This collection gathers comic and serious shorter pieces in verse and prose, ranging from playful nautical ballads and satirical sketches to reflective sonnets and melancholy vignettes. The contents alternate burlesque humour and domestic observation, presenting character portraits, fables, reminiscences, odes, and occasional social or political barbs.

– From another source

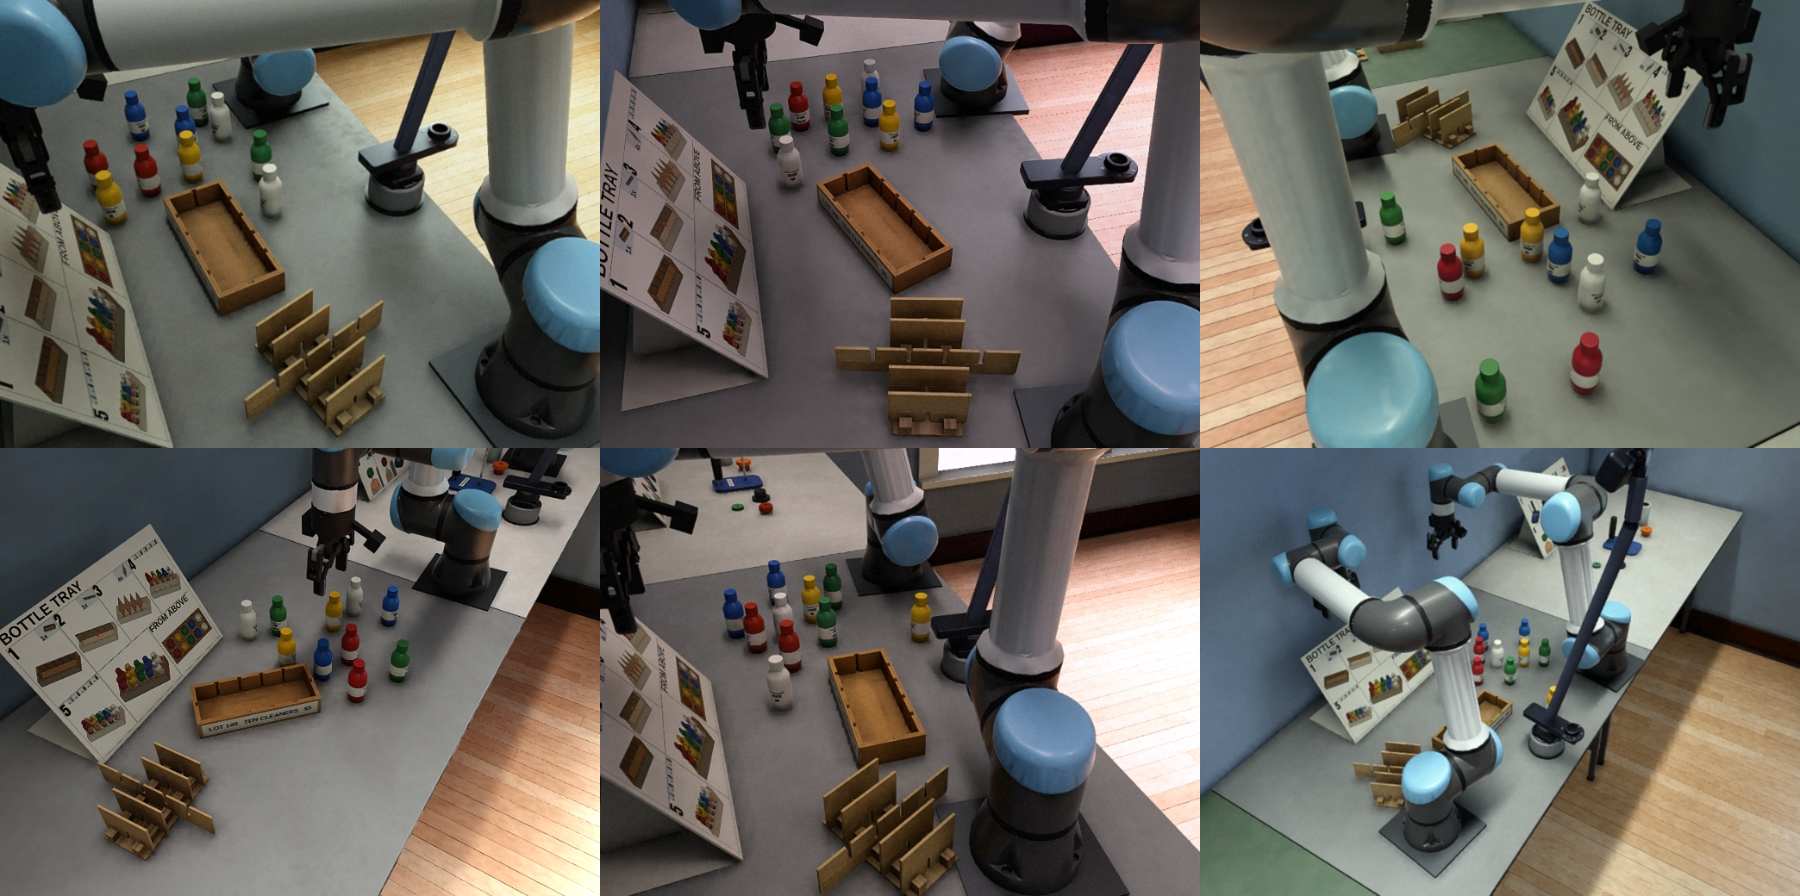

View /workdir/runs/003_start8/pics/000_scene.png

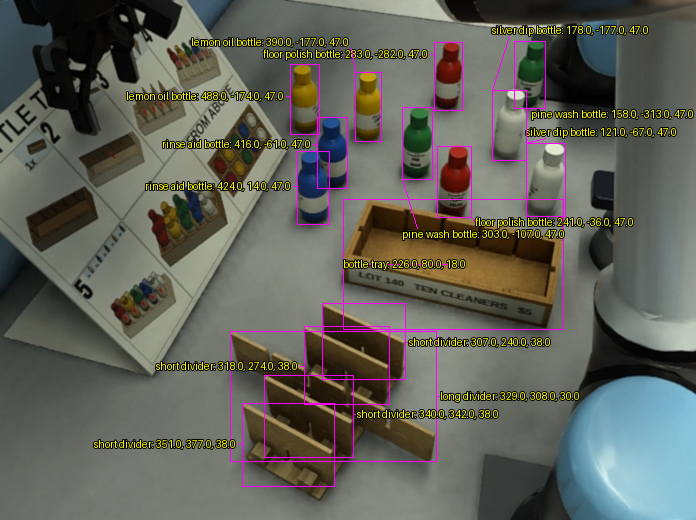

Recurring motifs include seaside life and maritime mishaps, everyday urban scenes, human foibles, and compassionate notices of poverty and infirmity. The tone shifts between witty wordplay and tender pathos, and the sequence mixes lyrical experiments, mock‑heroic pieces, and short prose narratives that foreground irony, linguistic invention, and moral observation.

“THOSE EVENING BELLS.”

THOSE EVENING BELLS.
“I’D BE A PARODY.”

THOSE Evening Bells, those Evening Bells,
How many a tale their music tells,
Of Yorkshire cakes and crumpets prime,
And letters only just in time!—
The Muffin-boy has pass’d away,
The Postman gone—and I must pay,
For down below Deaf Mary dwells,
And does not hear those Evening Bells,
And so ’twill be when she is gone,
That tuneful peal will still ring on,
And other maids with timely yells
Forget to stay those Evening Bells.

BALL-PRACTICE.

LINES
TO A FRIEND AT COBHAM.

’Tis pleasant, when we’ve absent friends,
Sometimes to hob and nob ’em
With Memory’s glass—at such a pass
Remember me at Cobham!
Have pigs you will, and sometimes kill,
But if you sigh and sob ’em,
And cannot eat your home-grown meat,
Remember me at Cobham!
Of hen and cock, you’ll have a stock,
And death will oft unthrob ’em,—
A country chick is good to pick—
Remember me at Cobham!
Some orchard trees of course you’ll lease
And boys will sometimes rob ’em,
A friend (you know) before a foe—
Remember me at Cobham!
You’ll sometimes have wax-lighted rooms,
And friends of course to mob ’em,
Should you be short of such a sort,
Remember me at Cobham!

THE QUAKERS’ CONVERSAZIONE.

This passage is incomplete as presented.